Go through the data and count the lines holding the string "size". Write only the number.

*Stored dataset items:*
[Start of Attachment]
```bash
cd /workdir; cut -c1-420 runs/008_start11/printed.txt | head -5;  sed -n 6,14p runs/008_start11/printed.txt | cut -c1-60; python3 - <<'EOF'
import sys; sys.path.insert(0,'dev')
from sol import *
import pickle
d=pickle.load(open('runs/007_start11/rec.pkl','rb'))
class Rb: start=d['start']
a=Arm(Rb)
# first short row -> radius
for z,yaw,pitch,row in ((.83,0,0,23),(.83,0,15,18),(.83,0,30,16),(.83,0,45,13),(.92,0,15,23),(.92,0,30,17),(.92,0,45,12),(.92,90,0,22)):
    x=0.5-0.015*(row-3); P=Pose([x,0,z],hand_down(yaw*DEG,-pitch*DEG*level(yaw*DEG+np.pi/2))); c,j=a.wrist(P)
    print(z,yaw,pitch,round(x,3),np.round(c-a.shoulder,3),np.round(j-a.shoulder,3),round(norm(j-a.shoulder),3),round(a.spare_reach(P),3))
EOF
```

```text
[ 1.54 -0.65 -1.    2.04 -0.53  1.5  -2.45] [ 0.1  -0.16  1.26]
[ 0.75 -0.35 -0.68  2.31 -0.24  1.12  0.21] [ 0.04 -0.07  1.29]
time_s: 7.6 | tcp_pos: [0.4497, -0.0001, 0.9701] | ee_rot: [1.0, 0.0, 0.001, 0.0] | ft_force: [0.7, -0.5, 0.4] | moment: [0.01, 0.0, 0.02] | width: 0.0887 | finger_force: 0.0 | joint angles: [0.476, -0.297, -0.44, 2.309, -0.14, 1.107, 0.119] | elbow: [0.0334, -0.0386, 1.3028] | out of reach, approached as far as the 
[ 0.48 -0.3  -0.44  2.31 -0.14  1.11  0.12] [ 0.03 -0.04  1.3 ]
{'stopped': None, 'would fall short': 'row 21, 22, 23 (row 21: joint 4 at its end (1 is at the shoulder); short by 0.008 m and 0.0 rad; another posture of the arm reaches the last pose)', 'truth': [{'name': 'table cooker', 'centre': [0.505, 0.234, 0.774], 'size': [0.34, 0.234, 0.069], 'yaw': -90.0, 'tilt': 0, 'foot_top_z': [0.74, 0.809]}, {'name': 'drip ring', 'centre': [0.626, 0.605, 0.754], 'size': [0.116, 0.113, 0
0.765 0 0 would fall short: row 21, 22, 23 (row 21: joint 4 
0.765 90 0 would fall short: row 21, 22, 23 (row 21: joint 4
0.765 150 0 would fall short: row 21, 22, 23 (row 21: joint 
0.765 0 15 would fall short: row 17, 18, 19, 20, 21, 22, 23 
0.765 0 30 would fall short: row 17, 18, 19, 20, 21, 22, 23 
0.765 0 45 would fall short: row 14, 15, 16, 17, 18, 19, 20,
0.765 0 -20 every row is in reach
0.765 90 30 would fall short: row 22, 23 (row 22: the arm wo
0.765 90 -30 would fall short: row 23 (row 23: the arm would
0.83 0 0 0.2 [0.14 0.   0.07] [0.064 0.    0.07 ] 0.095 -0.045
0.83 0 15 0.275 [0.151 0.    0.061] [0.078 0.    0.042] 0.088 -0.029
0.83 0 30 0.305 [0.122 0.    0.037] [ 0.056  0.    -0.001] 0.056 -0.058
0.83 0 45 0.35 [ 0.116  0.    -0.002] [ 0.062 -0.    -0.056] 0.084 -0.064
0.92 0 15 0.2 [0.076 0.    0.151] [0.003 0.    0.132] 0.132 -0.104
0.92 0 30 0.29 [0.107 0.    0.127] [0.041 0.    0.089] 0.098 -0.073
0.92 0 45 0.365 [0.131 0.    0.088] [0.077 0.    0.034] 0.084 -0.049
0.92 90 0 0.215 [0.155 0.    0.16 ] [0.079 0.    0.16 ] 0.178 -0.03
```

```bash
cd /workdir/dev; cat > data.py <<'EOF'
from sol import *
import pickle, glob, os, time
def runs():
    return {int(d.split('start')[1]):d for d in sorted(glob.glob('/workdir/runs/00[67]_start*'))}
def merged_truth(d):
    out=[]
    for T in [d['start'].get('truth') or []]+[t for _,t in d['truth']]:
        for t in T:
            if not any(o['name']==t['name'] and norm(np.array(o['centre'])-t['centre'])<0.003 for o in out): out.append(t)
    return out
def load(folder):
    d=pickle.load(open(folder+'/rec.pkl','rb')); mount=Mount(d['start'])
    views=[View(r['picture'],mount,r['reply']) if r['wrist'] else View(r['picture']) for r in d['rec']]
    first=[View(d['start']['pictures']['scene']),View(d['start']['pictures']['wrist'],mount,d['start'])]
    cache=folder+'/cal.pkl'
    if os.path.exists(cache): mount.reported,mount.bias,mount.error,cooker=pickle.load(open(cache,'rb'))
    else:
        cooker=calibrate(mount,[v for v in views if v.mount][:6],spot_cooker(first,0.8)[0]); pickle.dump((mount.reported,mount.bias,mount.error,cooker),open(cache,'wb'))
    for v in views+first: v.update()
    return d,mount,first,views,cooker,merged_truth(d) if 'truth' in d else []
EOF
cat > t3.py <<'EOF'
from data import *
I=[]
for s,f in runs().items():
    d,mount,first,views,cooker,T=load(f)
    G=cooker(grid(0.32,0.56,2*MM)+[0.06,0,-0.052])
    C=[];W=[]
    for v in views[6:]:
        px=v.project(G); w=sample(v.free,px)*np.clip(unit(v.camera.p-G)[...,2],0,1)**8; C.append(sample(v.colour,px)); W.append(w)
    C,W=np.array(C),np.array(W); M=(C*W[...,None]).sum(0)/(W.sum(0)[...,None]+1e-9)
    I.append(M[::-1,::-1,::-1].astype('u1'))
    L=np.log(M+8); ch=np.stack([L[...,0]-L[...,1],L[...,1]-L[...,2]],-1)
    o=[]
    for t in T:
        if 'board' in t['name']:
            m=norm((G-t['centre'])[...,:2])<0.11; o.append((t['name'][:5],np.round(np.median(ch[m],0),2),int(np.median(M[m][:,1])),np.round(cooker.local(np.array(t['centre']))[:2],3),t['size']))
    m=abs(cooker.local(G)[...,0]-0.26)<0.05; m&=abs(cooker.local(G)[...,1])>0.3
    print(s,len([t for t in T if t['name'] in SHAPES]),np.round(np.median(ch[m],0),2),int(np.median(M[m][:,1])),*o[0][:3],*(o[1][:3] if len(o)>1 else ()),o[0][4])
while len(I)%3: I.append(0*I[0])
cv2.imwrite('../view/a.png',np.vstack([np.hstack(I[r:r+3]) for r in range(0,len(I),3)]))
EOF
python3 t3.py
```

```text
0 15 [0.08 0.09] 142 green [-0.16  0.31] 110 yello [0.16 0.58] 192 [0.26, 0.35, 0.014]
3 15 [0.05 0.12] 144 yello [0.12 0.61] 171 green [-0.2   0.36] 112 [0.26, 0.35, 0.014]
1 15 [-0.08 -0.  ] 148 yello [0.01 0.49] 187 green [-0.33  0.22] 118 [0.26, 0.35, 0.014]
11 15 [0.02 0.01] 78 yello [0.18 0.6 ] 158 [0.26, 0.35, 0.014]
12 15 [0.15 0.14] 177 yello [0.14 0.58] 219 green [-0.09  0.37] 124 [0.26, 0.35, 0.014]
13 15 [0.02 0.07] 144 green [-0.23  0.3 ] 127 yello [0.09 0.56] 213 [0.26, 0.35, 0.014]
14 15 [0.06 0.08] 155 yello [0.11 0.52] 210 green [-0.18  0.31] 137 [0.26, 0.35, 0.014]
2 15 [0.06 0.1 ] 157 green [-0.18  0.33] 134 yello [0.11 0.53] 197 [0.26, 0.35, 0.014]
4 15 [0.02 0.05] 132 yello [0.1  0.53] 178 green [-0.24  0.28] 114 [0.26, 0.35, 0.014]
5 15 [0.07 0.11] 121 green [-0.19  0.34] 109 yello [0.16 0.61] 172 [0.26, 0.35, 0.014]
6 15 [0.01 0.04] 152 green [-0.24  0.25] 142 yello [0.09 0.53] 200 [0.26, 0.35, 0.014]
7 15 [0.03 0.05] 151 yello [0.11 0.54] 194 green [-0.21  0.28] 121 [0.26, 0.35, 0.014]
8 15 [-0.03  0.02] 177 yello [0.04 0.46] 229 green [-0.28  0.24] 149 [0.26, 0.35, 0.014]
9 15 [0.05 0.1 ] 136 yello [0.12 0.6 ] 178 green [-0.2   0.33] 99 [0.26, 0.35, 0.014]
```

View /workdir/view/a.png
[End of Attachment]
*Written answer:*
2